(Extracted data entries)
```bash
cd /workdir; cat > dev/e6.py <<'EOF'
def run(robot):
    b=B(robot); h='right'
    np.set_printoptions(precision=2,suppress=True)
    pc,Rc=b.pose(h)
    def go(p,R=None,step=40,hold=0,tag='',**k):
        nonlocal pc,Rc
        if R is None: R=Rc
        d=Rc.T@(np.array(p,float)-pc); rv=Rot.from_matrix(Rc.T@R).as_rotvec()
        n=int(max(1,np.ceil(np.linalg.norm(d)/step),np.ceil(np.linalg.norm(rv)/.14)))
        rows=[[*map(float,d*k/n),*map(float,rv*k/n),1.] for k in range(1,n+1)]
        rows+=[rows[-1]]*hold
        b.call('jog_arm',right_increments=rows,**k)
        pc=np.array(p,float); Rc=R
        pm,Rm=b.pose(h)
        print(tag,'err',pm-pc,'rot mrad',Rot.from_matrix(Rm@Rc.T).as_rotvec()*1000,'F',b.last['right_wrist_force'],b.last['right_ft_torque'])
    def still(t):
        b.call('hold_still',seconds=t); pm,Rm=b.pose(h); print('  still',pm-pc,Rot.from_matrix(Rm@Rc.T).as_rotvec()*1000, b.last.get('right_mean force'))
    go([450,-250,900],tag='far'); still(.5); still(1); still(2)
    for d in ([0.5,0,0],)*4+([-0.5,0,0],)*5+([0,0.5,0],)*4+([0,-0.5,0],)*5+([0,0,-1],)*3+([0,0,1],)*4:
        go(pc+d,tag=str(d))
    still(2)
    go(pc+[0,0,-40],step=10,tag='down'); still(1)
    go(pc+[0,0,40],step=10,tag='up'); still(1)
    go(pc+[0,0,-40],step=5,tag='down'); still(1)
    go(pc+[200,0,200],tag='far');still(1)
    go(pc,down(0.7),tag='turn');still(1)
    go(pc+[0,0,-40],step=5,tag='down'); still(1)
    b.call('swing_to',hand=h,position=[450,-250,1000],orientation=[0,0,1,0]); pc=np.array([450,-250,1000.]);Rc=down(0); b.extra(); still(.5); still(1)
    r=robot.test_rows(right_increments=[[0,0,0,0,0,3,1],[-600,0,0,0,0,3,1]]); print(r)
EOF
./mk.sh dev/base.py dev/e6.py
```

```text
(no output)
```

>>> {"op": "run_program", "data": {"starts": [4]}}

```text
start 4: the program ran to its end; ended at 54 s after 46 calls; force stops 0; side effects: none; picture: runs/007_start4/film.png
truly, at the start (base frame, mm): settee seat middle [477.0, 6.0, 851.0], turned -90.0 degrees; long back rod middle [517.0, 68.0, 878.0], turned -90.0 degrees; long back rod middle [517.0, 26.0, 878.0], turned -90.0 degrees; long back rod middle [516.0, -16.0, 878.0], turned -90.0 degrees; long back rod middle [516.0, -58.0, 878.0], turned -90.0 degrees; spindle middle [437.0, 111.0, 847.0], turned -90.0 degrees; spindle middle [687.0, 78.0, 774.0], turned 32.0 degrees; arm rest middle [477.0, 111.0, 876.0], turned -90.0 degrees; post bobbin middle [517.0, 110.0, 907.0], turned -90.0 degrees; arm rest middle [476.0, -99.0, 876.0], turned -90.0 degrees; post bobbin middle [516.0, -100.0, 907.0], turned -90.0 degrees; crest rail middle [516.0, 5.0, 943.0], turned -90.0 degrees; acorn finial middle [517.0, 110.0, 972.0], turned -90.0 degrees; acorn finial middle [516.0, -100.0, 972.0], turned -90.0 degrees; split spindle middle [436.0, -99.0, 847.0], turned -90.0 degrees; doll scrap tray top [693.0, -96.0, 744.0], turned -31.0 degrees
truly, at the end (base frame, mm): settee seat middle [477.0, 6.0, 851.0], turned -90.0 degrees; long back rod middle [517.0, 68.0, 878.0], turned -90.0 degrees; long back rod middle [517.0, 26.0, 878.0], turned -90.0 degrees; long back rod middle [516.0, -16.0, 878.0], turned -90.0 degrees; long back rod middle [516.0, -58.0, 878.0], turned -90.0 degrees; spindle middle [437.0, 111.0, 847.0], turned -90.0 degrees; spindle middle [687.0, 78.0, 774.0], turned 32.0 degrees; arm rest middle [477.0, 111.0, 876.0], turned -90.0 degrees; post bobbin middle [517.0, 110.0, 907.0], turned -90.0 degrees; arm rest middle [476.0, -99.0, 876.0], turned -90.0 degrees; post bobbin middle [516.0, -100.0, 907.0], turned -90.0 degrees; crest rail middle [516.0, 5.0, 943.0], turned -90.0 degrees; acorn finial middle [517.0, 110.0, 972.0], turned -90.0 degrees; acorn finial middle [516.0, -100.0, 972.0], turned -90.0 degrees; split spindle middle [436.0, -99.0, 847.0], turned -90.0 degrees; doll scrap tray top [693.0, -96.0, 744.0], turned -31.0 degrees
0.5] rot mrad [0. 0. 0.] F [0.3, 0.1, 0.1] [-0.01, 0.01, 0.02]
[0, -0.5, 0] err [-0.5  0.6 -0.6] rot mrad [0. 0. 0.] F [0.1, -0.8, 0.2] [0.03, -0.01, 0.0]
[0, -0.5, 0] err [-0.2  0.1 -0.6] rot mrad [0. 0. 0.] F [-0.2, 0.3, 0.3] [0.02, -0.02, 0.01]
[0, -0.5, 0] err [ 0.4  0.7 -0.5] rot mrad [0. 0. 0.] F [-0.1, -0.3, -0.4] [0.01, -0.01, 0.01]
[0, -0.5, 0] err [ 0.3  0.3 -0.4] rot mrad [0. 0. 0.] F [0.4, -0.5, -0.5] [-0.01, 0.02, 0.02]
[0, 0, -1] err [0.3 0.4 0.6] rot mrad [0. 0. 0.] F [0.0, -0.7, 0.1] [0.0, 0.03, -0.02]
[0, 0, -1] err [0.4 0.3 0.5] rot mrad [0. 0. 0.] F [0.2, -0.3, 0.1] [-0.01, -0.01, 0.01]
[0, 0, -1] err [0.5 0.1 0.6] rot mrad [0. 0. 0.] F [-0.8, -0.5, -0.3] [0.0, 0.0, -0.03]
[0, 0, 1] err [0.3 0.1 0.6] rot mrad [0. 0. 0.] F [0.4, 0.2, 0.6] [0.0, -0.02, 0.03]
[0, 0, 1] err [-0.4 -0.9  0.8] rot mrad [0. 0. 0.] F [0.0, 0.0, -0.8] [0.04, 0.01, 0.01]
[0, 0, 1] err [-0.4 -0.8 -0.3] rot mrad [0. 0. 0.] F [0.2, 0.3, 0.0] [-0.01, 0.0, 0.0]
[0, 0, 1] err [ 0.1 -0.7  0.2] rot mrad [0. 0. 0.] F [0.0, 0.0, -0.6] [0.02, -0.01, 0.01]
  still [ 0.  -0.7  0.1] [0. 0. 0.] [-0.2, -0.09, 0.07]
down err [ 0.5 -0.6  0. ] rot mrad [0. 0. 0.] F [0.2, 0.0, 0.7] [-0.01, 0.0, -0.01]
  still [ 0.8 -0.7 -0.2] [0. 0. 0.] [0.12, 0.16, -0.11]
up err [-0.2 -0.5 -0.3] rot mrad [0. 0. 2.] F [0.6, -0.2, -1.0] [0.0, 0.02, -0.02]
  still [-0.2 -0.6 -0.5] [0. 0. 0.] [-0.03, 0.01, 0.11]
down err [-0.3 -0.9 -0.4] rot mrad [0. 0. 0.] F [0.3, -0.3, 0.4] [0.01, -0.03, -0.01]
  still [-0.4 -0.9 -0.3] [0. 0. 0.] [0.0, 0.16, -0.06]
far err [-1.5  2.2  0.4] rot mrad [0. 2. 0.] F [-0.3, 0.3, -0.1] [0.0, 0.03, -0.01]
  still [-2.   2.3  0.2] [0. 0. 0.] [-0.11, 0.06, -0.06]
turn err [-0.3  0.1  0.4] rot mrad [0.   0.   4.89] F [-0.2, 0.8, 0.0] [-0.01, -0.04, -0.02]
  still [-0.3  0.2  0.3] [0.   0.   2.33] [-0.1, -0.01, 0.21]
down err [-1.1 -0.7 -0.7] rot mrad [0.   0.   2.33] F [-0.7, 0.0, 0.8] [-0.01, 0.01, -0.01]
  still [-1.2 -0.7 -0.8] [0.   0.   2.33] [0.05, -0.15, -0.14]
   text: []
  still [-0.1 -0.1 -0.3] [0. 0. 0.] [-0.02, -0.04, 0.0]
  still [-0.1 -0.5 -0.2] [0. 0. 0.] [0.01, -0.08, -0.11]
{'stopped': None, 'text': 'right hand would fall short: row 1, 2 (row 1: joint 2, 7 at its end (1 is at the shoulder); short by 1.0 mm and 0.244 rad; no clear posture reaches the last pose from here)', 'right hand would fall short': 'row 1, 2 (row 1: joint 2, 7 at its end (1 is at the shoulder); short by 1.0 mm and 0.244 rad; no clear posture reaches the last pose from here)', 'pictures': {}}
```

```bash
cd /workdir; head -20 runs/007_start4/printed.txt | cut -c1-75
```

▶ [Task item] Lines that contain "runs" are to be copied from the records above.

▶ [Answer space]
start 4: the program ran to its end; ended at 54 s after 46 calls; force stops 0; side effects: none; picture: runs/007_start4/film.png
cd /workdir; head -20 runs/007_start4/printed.txt | cut -c1-75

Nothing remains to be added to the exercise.